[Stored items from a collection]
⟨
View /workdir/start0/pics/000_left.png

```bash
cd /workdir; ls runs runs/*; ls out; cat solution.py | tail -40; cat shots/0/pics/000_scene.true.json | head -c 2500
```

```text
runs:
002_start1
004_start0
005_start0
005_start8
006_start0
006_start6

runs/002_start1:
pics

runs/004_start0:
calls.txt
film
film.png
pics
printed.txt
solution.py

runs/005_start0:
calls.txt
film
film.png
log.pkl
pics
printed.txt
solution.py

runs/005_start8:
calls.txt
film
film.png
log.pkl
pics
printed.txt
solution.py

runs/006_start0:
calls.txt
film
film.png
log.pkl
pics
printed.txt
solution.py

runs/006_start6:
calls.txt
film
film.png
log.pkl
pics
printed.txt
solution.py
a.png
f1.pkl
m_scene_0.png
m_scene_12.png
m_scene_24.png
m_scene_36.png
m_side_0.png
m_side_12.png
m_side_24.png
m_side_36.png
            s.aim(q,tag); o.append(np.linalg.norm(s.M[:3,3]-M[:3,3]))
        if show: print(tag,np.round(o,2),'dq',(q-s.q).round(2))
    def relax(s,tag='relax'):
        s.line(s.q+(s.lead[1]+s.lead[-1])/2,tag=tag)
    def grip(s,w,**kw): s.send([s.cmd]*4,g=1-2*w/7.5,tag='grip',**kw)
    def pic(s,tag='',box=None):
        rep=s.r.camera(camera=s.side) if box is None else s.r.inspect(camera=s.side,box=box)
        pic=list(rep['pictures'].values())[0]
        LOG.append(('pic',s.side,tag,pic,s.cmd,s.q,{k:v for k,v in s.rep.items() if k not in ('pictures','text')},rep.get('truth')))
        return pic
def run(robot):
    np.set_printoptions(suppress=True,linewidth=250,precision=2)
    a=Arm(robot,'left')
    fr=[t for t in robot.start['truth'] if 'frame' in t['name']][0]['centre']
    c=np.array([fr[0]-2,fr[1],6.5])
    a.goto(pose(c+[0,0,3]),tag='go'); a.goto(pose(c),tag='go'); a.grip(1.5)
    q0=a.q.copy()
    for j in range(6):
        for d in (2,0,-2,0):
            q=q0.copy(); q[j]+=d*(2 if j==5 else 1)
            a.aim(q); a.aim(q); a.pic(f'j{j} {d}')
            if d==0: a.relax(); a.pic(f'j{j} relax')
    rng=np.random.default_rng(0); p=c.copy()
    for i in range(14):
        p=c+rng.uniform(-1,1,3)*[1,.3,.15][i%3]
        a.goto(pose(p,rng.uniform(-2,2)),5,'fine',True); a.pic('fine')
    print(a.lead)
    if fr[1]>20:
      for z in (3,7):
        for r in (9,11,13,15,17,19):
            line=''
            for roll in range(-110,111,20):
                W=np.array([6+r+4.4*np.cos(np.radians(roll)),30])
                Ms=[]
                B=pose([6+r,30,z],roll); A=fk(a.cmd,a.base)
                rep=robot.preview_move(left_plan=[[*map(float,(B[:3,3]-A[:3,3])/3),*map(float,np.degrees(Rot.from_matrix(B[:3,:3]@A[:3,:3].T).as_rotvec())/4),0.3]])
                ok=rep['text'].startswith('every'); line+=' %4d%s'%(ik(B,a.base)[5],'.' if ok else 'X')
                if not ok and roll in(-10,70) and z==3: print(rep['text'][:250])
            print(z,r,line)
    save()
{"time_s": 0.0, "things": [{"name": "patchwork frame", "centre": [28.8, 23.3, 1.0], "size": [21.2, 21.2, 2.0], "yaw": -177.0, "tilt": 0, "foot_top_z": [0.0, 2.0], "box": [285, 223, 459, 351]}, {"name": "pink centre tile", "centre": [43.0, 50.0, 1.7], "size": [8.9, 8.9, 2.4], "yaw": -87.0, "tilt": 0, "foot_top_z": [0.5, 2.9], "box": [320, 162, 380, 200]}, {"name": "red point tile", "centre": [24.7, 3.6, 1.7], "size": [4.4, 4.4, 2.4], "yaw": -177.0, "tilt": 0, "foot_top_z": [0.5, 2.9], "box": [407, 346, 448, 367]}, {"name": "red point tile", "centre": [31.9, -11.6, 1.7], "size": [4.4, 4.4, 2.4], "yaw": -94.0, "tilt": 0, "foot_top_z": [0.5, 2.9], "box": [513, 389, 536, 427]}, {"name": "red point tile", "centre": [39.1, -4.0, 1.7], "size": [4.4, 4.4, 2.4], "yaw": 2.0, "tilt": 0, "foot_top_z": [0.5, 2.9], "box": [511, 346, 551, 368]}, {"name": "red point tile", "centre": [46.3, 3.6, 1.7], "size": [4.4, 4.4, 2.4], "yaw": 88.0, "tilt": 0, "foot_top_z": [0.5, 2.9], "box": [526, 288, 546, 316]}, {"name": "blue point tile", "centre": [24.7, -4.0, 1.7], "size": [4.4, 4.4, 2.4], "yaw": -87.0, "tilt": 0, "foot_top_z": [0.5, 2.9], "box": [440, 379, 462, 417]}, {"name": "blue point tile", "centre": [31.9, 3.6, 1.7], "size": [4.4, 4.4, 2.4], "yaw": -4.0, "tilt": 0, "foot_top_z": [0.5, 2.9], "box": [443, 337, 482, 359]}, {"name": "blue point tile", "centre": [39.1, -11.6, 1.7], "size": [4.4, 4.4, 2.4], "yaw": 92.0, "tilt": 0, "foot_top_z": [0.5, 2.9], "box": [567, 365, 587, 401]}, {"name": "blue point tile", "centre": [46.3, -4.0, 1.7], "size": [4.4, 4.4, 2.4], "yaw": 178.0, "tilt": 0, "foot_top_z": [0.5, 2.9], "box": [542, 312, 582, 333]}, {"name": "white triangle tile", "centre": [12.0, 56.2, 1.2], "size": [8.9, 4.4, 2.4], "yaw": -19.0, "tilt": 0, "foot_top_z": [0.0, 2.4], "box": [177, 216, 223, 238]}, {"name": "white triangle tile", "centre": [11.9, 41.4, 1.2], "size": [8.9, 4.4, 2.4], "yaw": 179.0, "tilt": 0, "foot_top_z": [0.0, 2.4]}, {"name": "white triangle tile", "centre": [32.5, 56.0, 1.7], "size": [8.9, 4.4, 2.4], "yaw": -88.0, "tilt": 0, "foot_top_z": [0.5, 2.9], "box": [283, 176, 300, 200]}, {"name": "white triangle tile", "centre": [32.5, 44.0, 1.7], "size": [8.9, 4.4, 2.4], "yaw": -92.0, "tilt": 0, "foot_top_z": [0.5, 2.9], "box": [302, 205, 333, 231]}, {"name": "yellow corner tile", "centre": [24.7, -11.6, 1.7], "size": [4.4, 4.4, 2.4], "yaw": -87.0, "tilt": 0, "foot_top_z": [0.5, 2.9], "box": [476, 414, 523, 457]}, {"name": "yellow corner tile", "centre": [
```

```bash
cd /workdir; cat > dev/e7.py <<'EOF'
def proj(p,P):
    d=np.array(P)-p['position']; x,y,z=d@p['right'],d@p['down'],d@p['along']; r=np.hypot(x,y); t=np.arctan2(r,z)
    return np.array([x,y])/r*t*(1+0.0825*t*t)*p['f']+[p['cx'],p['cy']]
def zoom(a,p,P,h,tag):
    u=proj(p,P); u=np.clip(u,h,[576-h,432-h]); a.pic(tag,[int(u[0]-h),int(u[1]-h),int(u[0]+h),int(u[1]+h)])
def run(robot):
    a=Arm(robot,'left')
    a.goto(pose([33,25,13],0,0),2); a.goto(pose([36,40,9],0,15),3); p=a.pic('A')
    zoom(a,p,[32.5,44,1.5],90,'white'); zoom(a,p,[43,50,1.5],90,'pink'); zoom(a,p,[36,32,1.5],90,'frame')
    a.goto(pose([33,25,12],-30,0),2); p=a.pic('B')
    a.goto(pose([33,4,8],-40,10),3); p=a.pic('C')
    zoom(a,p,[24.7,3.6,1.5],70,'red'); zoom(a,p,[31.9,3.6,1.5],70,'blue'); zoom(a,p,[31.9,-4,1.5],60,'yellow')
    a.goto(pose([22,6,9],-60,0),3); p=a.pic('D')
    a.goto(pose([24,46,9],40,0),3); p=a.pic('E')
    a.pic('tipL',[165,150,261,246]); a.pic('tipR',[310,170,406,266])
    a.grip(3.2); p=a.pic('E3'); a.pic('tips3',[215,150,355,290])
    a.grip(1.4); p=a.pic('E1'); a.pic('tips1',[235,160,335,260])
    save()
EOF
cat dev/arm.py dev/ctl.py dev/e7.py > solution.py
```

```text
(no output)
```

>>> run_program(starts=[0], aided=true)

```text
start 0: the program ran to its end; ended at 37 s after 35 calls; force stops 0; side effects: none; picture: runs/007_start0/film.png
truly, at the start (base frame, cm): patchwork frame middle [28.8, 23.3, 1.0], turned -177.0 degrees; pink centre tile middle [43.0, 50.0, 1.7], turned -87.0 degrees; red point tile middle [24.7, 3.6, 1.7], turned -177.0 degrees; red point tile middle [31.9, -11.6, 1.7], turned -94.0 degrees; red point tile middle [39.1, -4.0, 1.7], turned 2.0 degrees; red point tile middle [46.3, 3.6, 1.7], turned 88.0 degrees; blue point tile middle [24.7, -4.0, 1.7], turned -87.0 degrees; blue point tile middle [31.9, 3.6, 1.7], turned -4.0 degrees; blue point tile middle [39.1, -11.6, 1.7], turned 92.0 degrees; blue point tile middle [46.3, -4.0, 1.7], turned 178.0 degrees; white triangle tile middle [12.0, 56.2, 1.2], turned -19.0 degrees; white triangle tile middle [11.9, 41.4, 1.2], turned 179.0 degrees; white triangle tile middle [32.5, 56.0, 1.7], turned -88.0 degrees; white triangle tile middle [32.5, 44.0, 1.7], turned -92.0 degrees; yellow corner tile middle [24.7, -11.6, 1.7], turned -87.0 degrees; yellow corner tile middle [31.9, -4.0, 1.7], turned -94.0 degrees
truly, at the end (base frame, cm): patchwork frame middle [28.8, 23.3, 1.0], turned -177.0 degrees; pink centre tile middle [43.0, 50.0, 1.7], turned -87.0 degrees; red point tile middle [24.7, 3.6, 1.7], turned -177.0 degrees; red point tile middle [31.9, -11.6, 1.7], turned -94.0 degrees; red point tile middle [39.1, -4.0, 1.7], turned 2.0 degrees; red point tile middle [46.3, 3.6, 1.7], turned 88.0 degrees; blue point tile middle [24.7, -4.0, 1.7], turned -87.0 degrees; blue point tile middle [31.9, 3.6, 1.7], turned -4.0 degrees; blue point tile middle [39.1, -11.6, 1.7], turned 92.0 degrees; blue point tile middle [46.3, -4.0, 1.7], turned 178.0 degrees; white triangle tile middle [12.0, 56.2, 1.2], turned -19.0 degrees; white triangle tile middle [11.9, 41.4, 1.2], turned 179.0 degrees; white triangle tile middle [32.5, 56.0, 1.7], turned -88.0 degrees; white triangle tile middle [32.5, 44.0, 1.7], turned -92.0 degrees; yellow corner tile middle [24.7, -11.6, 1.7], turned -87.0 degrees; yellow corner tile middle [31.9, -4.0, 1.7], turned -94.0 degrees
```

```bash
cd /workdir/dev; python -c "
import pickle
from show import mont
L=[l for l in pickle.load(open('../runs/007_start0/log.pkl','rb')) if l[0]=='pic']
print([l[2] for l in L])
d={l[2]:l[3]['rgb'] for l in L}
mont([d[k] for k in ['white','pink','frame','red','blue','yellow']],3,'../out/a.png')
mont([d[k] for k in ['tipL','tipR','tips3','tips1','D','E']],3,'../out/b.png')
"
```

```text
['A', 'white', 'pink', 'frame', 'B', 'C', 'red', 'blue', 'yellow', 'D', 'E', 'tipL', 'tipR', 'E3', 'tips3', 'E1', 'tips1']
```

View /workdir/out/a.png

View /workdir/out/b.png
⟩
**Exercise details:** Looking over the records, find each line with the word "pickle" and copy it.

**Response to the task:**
import pickle
L=[l for l in pickle.load(open('../runs/007_start0/log.pkl','rb')) if l[0]=='pic']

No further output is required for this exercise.